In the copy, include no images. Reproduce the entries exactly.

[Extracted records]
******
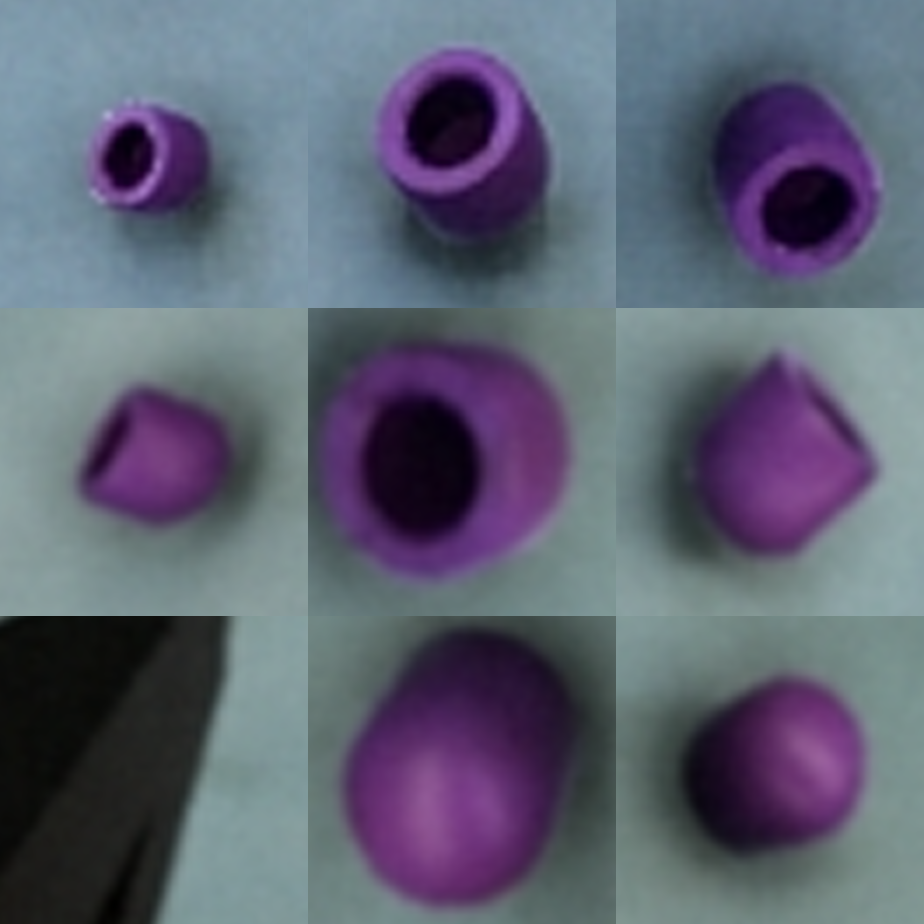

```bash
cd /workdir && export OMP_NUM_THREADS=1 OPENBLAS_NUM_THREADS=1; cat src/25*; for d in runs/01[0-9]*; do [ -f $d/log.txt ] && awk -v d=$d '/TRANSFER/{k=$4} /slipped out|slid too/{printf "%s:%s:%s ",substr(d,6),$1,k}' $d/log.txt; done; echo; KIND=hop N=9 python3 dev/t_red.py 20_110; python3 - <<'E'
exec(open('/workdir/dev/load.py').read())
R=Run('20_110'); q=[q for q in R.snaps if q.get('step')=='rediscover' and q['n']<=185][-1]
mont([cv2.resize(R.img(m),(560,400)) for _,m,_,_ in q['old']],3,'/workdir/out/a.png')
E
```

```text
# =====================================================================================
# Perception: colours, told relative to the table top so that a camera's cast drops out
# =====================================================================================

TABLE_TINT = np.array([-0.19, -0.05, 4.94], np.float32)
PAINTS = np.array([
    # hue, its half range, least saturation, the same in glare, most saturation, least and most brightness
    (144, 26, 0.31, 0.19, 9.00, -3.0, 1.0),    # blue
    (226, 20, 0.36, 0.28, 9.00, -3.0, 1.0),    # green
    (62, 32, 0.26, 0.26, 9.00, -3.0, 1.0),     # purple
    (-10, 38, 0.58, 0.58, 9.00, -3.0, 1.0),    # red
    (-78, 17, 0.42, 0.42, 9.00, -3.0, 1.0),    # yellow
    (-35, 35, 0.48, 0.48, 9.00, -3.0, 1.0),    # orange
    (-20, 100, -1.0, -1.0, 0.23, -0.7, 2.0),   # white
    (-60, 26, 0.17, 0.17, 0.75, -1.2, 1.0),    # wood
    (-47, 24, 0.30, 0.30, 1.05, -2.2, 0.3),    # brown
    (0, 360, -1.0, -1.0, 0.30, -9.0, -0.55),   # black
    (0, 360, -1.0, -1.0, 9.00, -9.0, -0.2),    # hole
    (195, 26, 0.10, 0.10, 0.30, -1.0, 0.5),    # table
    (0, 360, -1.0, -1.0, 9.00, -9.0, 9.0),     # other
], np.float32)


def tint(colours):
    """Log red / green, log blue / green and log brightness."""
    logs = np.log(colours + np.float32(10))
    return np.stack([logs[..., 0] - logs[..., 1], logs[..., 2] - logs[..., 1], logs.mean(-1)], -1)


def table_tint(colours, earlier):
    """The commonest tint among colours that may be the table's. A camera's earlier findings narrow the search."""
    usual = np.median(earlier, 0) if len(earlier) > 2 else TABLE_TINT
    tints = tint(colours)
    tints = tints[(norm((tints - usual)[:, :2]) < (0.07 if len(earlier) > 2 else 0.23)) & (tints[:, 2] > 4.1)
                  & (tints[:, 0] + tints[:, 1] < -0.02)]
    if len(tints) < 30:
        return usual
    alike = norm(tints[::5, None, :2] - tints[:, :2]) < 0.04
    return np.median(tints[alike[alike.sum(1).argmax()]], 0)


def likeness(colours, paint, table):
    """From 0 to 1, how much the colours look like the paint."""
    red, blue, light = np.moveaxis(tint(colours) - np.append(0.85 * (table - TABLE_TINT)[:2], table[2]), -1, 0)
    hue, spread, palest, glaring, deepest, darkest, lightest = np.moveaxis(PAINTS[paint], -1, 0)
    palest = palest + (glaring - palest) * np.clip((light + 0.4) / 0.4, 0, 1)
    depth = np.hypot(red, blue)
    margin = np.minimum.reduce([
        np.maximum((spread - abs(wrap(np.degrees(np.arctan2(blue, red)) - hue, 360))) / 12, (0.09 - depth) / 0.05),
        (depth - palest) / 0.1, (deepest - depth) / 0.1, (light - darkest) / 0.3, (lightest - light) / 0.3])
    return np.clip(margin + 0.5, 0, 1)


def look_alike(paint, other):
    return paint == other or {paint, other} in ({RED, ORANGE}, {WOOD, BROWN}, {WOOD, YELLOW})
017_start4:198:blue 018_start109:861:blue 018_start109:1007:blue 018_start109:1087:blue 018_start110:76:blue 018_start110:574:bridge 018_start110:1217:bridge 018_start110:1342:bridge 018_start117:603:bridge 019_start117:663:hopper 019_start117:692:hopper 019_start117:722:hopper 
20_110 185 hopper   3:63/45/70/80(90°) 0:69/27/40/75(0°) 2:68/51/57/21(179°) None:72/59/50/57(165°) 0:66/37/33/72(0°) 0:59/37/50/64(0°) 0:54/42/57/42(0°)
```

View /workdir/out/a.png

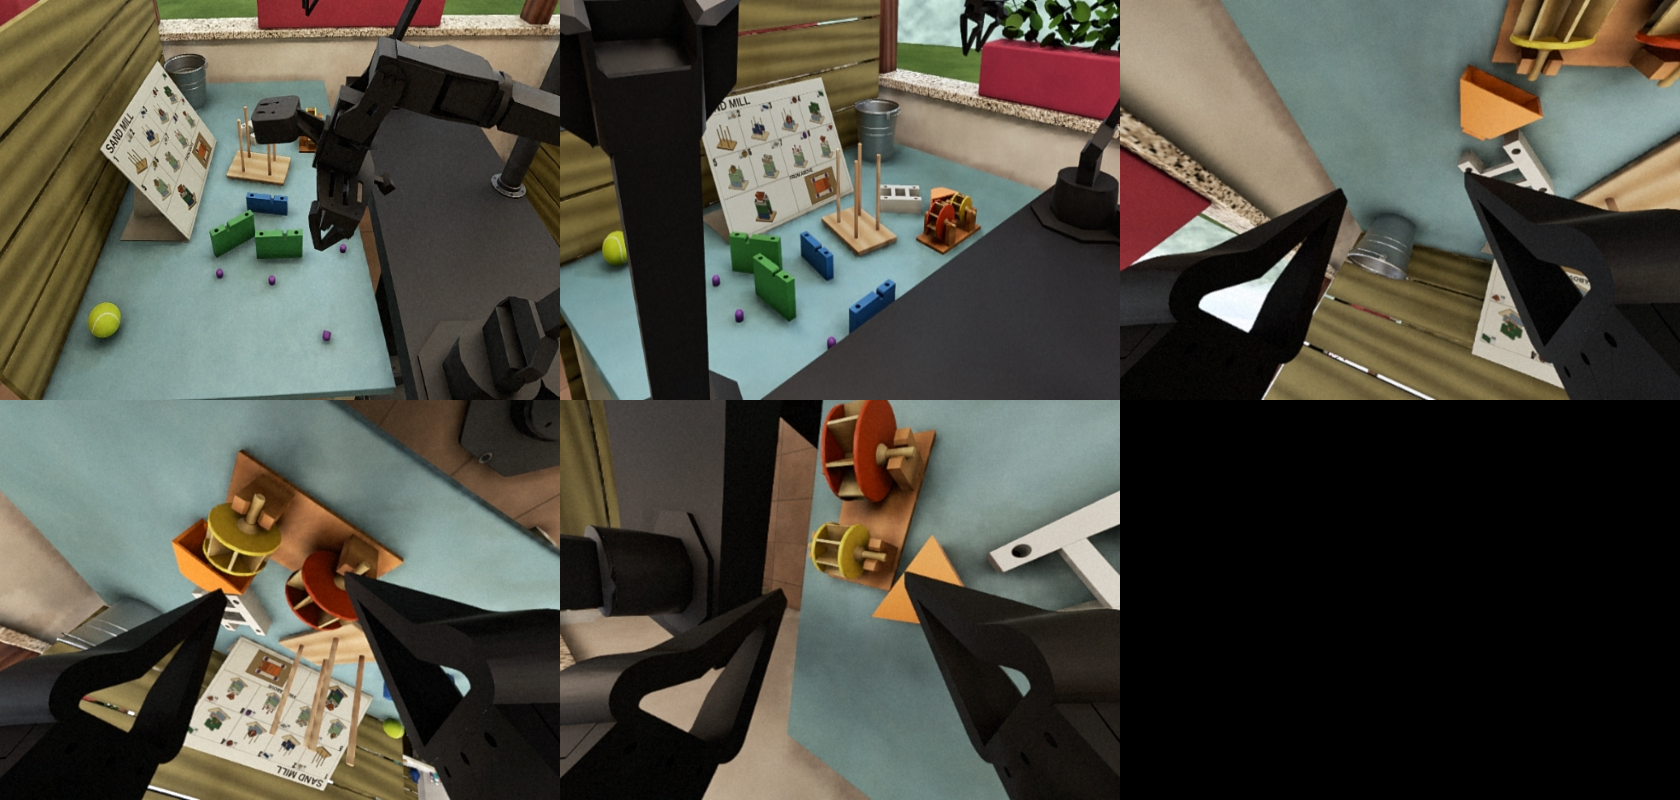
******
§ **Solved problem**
```bash
cd /workdir && export OMP_NUM_THREADS=1 OPENBLAS_NUM_THREADS=1; cat src/25*; for d in runs/01[0-9]*; do [ -f $d/log.txt ] && awk -v d=$d '/TRANSFER/{k=$4} /slipped out|slid too/{printf "%s:%s:%s ",substr(d,6),$1,k}' $d/log.txt; done; echo; KIND=hop N=9 python3 dev/t_red.py 20_110; python3 - <<'E'
exec(open('/workdir/dev/load.py').read())
R=Run('20_110'); q=[q for q in R.snaps if q.get('step')=='rediscover' and q['n']<=185][-1]
mont([cv2.resize(R.img(m),(560,400)) for _,m,_,_ in q['old']],3,'/workdir/out/a.png')
E
```

```text
# =====================================================================================
# Perception: colours, told relative to the table top so that a camera's cast drops out
# =====================================================================================

TABLE_TINT = np.array([-0.19, -0.05, 4.94], np.float32)
PAINTS = np.array([
    # hue, its half range, least saturation, the same in glare, most saturation, least and most brightness
    (144, 26, 0.31, 0.19, 9.00, -3.0, 1.0),    # blue
    (226, 20, 0.36, 0.28, 9.00, -3.0, 1.0),    # green
    (62, 32, 0.26, 0.26, 9.00, -3.0, 1.0),     # purple
    (-10, 38, 0.58, 0.58, 9.00, -3.0, 1.0),    # red
    (-78, 17, 0.42, 0.42, 9.00, -3.0, 1.0),    # yellow
    (-35, 35, 0.48, 0.48, 9.00, -3.0, 1.0),    # orange
    (-20, 100, -1.0, -1.0, 0.23, -0.7, 2.0),   # white
    (-60, 26, 0.17, 0.17, 0.75, -1.2, 1.0),    # wood
    (-47, 24, 0.30, 0.30, 1.05, -2.2, 0.3),    # brown
    (0, 360, -1.0, -1.0, 0.30, -9.0, -0.55),   # black
    (0, 360, -1.0, -1.0, 9.00, -9.0, -0.2),    # hole
    (195, 26, 0.10, 0.10, 0.30, -1.0, 0.5),    # table
    (0, 360, -1.0, -1.0, 9.00, -9.0, 9.0),     # other
], np.float32)


def tint(colours):
    """Log red / green, log blue / green and log brightness."""
    logs = np.log(colours + np.float32(10))
    return np.stack([logs[..., 0] - logs[..., 1], logs[..., 2] - logs[..., 1], logs.mean(-1)], -1)


def table_tint(colours, earlier):
    """The commonest tint among colours that may be the table's. A camera's earlier findings narrow the search."""
    usual = np.median(earlier, 0) if len(earlier) > 2 else TABLE_TINT
    tints = tint(colours)
    tints = tints[(norm((tints - usual)[:, :2]) < (0.07 if len(earlier) > 2 else 0.23)) & (tints[:, 2] > 4.1)
                  & (tints[:, 0] + tints[:, 1] < -0.02)]
    if len(tints) < 30:
        return usual
    alike = norm(tints[::5, None, :2] - tints[:, :2]) < 0.04
    return np.median(tints[alike[alike.sum(1).argmax()]], 0)


def likeness(colours, paint, table):
    """From 0 to 1, how much the colours look like the paint."""
    red, blue, light = np.moveaxis(tint(colours) - np.append(0.85 * (table - TABLE_TINT)[:2], table[2]), -1, 0)
    hue, spread, palest, glaring, deepest, darkest, lightest = np.moveaxis(PAINTS[paint], -1, 0)
    palest = palest + (glaring - palest) * np.clip((light + 0.4) / 0.4, 0, 1)
    depth = np.hypot(red, blue)
    margin = np.minimum.reduce([
        np.maximum((spread - abs(wrap(np.degrees(np.arctan2(blue, red)) - hue, 360))) / 12, (0.09 - depth) / 0.05),
        (depth - palest) / 0.1, (deepest - depth) / 0.1, (light - darkest) / 0.3, (lightest - light) / 0.3])
    return np.clip(margin + 0.5, 0, 1)


def look_alike(paint, other):
    return paint == other or {paint, other} in ({RED, ORANGE}, {WOOD, BROWN}, {WOOD, YELLOW})
017_start4:198:blue 018_start109:861:blue 018_start109:1007:blue 018_start109:1087:blue 018_start110:76:blue 018_start110:574:bridge 018_start110:1217:bridge 018_start110:1342:bridge 018_start117:603:bridge 019_start117:663:hopper 019_start117:692:hopper 019_start117:722:hopper 
20_110 185 hopper   3:63/45/70/80(90°) 0:69/27/40/75(0°) 2:68/51/57/21(179°) None:72/59/50/57(165°) 0:66/37/33/72(0°) 0:59/37/50/64(0°) 0:54/42/57/42(0°)
```

View /workdir/out/a.png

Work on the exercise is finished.